Природа безумия — это одновременно его мудрость и польза; смысл его существования заключается в том, чтобы, вплотную приблизившись к разуму и сделавшись единосущным ему, слиться с ним воедино в некий нерасчленимый текст, в котором можно разобрать лишь одно — целесообразность природы: сумасбродство любви необходимо для продолжения рода; бредовые грезы честолюбия необходимы для поддержания в порядке политических органов; безумная алчность необходима для накопления богатств. Тем самым весь этот беспорядок эгоистических страстей включается в великий и мудрый надличностный порядок: “Поскольку природа безумия людского едина, все особенные проявления его столь легко совместимы, что образуют вместе наикрепчайшие узы, связующие человеческое общество; свидетельством тому — жажда бессмертия, ложная слава и все прочие принципы, вокруг которых вращается все происходящее в этом мире”3. Безумие у Бейля и Фонтенеля выступает в роли, в чем-то сходной с ролью чувства в падшей природе, согласно Мальбраншу: это непроизвольное, живое движение, которое, используя обходные пути, гораздо раньше достигает той точки, куда разум добирается лишь ценой долгих трудов и тягот.
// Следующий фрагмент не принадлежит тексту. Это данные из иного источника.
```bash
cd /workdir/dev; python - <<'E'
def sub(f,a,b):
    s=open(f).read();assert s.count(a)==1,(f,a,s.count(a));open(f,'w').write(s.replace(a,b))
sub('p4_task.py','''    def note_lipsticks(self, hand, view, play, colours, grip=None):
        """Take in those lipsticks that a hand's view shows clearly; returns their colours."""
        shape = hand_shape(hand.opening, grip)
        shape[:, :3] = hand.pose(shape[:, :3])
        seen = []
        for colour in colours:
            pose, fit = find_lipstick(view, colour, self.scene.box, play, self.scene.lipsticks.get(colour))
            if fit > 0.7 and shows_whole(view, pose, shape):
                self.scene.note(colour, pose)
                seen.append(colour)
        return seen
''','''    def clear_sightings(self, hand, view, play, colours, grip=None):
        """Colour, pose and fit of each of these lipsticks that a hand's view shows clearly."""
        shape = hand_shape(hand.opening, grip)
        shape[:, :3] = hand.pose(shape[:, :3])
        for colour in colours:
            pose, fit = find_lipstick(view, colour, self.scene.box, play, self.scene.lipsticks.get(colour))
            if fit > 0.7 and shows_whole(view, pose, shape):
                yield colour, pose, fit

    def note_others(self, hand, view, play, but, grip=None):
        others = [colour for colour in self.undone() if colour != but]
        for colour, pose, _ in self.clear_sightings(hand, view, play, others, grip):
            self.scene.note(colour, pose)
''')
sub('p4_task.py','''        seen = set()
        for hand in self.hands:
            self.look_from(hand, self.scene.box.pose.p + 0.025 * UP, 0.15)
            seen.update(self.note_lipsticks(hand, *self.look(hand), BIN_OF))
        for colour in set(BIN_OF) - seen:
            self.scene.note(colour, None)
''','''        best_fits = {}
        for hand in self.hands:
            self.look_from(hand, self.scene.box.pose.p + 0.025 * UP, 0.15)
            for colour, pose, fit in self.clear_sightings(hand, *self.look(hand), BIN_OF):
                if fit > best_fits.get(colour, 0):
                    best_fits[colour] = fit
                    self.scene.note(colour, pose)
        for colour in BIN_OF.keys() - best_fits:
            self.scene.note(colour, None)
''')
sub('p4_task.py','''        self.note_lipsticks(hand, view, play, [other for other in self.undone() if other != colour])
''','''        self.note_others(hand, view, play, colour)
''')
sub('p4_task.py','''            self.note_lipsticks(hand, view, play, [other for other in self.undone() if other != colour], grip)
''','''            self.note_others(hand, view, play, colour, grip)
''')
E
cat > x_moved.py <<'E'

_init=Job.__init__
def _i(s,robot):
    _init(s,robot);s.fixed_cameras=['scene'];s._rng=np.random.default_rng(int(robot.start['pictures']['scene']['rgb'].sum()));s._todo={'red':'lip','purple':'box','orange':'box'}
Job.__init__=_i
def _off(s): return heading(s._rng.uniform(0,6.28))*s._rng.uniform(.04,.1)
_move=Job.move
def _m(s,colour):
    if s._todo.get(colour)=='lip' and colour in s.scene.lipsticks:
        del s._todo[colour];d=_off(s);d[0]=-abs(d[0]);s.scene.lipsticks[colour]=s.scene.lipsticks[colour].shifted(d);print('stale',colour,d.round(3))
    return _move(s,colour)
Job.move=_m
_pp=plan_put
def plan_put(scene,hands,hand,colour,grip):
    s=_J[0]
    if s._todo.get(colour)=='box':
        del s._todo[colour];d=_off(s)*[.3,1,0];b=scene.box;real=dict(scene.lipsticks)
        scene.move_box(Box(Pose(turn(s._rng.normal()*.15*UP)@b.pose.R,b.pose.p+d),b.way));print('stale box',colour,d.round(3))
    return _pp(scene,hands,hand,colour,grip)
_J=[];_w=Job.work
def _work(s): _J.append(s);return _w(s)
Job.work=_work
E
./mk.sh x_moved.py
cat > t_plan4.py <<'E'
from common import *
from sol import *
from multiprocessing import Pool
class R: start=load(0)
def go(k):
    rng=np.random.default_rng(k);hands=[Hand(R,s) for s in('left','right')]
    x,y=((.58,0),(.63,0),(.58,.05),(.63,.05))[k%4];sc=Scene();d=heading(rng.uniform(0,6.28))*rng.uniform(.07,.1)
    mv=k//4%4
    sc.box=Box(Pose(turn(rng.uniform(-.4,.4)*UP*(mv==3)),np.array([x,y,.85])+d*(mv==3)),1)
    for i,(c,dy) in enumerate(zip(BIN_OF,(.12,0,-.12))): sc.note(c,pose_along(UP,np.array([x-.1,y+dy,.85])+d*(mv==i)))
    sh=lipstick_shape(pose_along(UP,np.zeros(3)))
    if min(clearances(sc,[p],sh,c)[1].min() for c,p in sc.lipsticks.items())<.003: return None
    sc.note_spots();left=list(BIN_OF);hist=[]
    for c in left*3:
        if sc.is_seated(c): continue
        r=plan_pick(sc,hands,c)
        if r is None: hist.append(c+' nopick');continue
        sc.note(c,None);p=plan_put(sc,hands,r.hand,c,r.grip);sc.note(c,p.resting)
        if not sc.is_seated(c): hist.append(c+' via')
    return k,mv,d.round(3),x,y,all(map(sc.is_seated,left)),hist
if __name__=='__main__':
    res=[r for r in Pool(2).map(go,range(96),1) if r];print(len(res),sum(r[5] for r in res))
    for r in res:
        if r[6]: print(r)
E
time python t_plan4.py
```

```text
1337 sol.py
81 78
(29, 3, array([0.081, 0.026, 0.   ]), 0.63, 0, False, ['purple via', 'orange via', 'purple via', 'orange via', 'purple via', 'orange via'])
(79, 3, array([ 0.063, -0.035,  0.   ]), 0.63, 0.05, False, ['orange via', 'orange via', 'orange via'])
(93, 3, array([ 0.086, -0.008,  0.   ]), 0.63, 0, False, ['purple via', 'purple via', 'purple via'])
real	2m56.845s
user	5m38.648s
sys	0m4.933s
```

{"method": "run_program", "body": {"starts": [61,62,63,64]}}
Безумие — это незамеченный аспект порядка, и благодаря ему человек, даже помимо собственной воли, становится инструментом некоей мудрой силы, чья цель ему неведома; безумие — мерило того расстояния, которое разделяет предусмотрительность и провидение, расчет и целесообразность. В нем кроется вся толща коллективной мудрости, неподвластной времени4. По сравнению с XVII в. безумие едва заметно сместилось в иерархии различных типов разума: прежде оно приближалось к “рассуждению, что изгоняет разум”; теперь оно сблизилось с тем безмолвным разумом, который обгоняет рассуждение с его медлительной рациональностью, путает его выверенные линии и, рискуя, преодолевает его опасения и его неведение. В конечном счете, природа безумия заключается в том, что втайне оно есть разум — или, во всяком случае, существует лишь благодаря разуму и ради разума, а присутствие его в мире заранее затушевано разумом и уже отчуждено в нем.